El frío invadió el vagón. La muchacha asomó medio cuerpo por la ventanilla y llamó al guarda como si éste se hallara a gran distancia. El hombre se acercó con lentitud sobre la nieve, sosteniendo un farol en la mano. Llevaba bien cerradas las orejeras de su gorra y una bufanda que apenas dejaba una rendija para los ojos.

Ese frío, claro, pensó Shimamura. Barracas dispersas que quizás habían sido vagones-dormitorio ocupaban la ladera congelada de la montaña. El blanco de la nieve se fundía en la oscuridad antes de posarse sobre los techos.

—Soy Yoko. ¿Cómo está usted? —dijo la muchacha.

—Yoko, claro. ¿De regreso? Ha comenzado el frío.

—Sé que mi hermano ha venido a trabajar aquí. Gracias por todo lo que ha hecho por él.

—La soledad se le hará dura. No es el mejor lugar para un muchacho como él.

—Es una criatura aún. Pero usted le enseñará lo que haga falta.

—Va bien por el momento. Estaremos más ocupados, con la nieve. El año pasado tuvimos tanta que las avalanchas detenían todos los trenes y el pueblo entero debió cocinar para los pasajeros demorados.

—Veo que está bien abrigado. Mi hermano me decía en su carta que ni siquiera usaba manga larga aún.

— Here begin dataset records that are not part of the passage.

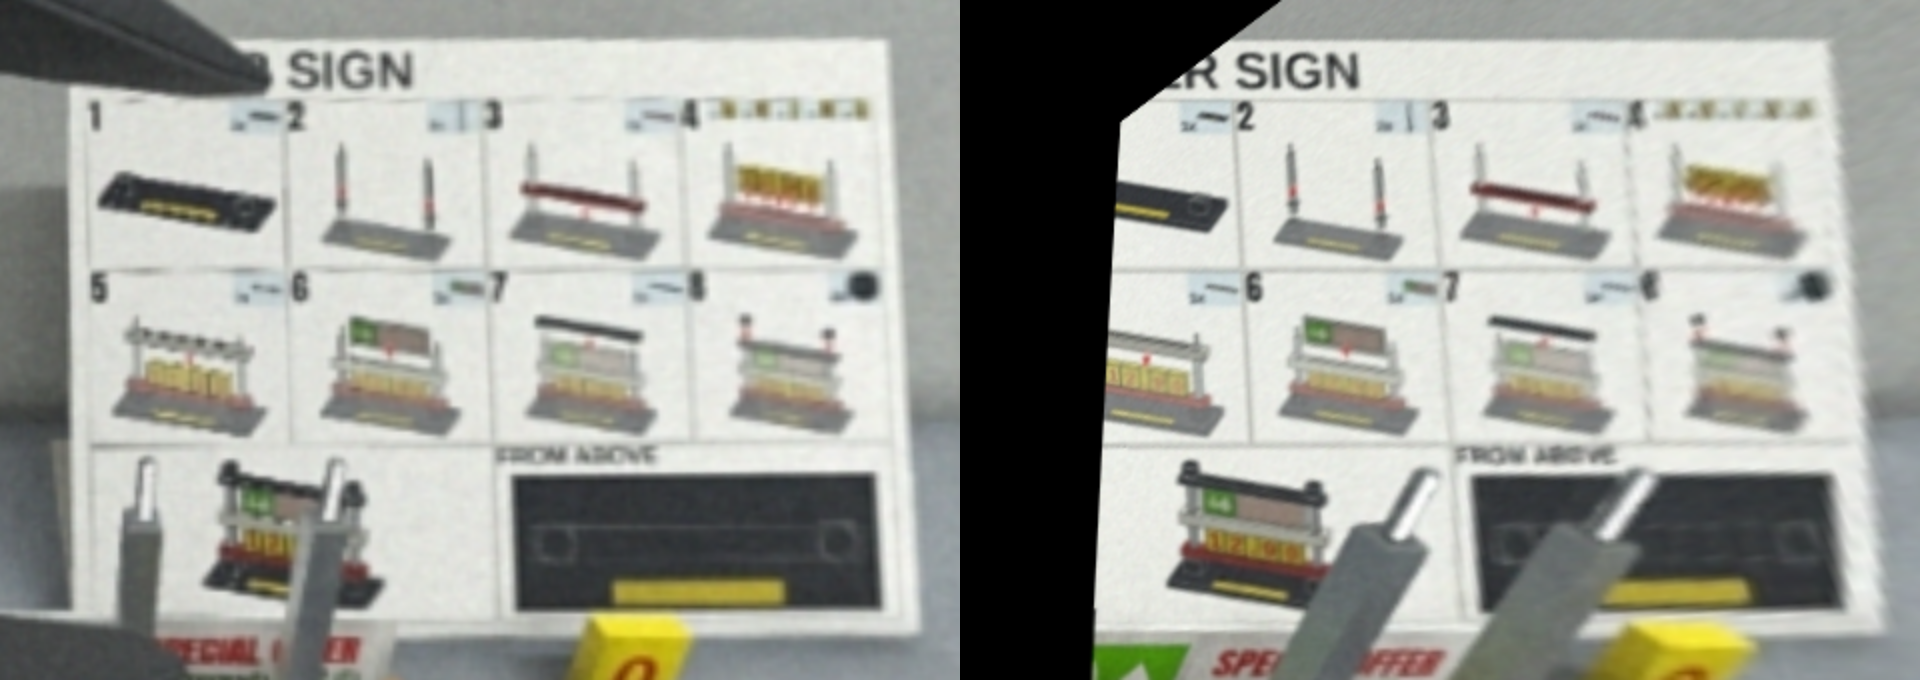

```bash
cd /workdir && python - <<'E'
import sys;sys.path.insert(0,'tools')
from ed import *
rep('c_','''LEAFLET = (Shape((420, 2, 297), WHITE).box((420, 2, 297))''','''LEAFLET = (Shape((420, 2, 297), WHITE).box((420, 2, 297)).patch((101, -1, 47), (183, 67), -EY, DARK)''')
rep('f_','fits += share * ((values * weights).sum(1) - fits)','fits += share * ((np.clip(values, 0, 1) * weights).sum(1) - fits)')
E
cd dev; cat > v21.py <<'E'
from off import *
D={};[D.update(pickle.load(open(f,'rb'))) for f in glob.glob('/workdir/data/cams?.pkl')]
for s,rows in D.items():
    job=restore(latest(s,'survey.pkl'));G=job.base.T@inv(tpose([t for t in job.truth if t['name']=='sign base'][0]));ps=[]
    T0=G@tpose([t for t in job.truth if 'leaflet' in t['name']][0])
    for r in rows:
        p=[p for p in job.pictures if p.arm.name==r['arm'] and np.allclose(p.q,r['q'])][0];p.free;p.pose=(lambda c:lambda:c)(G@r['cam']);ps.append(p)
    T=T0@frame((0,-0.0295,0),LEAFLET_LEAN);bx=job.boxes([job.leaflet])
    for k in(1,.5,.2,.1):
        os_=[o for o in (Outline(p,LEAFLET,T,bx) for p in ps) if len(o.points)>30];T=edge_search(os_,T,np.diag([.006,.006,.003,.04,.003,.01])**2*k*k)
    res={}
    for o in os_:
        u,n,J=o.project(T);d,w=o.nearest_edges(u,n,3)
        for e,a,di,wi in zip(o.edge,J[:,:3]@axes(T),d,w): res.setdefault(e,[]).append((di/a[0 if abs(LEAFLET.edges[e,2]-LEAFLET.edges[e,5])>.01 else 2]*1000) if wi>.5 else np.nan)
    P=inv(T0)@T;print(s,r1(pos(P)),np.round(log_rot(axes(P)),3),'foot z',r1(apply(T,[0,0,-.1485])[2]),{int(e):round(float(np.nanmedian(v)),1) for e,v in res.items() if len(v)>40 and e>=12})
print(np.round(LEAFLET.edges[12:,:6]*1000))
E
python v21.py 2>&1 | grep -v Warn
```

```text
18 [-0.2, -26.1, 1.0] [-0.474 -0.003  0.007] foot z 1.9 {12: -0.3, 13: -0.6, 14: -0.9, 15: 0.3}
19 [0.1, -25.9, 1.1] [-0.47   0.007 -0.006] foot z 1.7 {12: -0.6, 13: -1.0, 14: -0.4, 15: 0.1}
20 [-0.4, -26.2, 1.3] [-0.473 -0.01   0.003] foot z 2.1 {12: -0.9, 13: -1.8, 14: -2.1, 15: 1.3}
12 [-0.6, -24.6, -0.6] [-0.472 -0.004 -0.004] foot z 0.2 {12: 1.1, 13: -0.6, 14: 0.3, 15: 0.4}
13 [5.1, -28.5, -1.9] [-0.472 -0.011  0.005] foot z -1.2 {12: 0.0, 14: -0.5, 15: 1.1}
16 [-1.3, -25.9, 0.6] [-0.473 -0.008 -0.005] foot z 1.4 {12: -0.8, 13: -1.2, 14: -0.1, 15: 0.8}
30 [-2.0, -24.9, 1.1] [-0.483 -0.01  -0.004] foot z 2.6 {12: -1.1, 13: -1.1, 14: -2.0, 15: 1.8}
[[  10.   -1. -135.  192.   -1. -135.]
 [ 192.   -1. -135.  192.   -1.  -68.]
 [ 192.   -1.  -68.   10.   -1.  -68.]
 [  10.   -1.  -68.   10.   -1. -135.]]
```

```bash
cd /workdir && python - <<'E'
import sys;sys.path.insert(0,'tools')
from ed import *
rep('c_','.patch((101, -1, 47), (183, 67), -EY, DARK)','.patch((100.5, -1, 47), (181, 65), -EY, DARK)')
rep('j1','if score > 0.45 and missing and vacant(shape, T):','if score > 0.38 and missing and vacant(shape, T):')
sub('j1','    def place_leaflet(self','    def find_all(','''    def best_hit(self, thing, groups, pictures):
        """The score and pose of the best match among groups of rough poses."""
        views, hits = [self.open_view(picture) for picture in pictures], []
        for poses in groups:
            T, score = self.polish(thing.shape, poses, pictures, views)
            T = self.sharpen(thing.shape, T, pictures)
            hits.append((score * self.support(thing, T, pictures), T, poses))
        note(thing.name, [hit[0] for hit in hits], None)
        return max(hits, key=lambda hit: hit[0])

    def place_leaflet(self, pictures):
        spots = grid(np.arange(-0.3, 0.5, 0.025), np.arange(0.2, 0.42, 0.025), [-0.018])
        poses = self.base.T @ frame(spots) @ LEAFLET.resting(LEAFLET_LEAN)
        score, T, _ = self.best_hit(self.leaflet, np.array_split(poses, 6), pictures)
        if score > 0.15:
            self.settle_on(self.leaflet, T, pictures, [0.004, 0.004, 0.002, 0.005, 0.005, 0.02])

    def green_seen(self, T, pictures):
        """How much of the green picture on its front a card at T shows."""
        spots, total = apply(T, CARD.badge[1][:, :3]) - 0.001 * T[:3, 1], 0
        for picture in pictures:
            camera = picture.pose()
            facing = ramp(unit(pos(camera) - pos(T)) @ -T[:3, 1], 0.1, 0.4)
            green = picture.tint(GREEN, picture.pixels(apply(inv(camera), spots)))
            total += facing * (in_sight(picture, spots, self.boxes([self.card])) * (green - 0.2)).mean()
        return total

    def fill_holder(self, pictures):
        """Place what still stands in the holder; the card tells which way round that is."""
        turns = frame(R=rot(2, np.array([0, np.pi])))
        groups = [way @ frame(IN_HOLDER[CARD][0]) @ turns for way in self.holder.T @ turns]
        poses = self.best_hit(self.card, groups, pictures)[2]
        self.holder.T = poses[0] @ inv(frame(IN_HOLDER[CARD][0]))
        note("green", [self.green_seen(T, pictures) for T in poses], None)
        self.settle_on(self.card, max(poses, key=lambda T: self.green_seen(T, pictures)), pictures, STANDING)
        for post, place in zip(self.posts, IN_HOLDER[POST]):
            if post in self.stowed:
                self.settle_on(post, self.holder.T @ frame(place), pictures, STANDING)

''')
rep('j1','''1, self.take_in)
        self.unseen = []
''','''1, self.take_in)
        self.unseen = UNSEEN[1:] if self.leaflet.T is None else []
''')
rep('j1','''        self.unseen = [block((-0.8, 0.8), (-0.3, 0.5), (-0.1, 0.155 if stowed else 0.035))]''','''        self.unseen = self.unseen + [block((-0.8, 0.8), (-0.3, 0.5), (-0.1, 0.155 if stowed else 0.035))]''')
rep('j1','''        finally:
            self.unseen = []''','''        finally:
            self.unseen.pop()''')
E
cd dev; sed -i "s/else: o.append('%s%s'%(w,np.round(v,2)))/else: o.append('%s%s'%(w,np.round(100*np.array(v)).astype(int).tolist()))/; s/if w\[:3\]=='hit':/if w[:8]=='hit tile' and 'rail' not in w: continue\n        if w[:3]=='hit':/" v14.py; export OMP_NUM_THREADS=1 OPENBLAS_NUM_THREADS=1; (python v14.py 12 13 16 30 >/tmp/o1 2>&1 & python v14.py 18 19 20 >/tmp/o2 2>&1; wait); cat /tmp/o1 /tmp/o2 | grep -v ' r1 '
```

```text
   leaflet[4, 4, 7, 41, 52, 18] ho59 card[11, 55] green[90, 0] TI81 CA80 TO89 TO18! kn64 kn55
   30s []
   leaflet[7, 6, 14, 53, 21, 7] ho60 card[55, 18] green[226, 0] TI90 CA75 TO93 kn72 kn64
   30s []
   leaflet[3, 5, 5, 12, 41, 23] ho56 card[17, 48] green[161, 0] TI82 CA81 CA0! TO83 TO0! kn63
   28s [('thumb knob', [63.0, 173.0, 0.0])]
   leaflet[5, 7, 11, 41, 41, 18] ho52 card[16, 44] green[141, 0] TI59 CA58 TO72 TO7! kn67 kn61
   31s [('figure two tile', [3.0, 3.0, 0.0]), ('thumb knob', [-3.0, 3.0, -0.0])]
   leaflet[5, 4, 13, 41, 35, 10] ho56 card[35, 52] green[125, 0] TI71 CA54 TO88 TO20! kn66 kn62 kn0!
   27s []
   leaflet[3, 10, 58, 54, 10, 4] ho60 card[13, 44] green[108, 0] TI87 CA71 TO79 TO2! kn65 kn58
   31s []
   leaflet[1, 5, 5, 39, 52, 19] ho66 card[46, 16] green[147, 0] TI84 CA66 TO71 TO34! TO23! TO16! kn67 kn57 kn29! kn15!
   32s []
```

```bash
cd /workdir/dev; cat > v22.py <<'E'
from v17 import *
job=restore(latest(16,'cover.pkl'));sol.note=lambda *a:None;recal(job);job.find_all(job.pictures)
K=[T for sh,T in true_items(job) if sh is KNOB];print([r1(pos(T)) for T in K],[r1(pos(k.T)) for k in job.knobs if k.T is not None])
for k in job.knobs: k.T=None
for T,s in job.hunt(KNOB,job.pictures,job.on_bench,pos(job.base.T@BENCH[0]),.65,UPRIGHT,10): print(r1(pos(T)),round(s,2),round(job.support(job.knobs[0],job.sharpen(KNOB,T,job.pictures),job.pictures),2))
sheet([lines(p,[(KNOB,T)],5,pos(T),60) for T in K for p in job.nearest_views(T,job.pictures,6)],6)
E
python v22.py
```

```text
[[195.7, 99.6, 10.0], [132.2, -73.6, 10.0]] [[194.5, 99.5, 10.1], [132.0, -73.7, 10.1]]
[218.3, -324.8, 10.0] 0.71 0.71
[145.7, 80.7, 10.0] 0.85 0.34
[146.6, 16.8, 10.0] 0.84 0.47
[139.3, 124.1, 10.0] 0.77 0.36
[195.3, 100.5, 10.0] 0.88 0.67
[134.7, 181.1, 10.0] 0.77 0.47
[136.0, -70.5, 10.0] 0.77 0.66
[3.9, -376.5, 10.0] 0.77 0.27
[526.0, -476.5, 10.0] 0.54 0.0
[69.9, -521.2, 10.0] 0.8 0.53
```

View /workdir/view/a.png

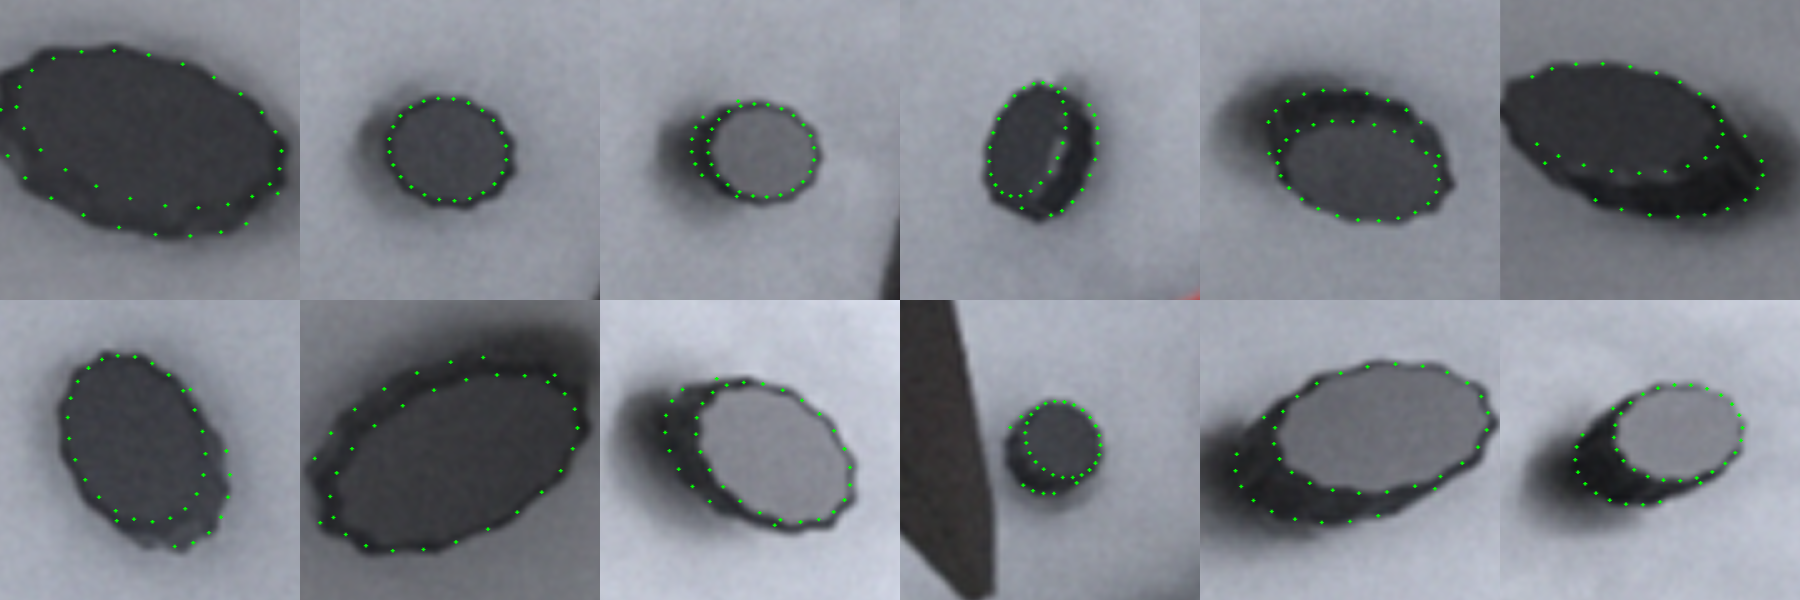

—Sólo me mantengo en calor si llevo cuatro capas de abrigo. Pero los jóvenes son así. Con los primeros fríos, prefieren beber que arroparse. Y, cuando se quieren dar cuenta, ya están en cama con fiebre —dijo el guarda y señaló con su linterna en dirección a las barracas.

—¿Mi hermano bebe?

—No que yo sepa.

—¿Está usted volviendo a casa?

—No. Tuve un pequeño accidente que me obliga a ver al doctor.

—Cuídese, por favor.

El guarda se cerró aún más el gabán que llevaba sobre el kimono y echó a andar. Por encima de su hombro dijo:

—Usted también.

—Si ve a mi hermano, dígale que se porte bien —agregó la muchacha cuando el guarda se alejaba. Su voz era tan dulce que daba tristeza que reverberara en la noche helada—. Y dígale también que venga a visitarme cuando tenga un día libre —agregó cuando el tren, ya en movimiento, pasó junto al hombre que caminaba al lado de las vías.

—Se lo diré —dijo la voz del guarda desde la oscuridad.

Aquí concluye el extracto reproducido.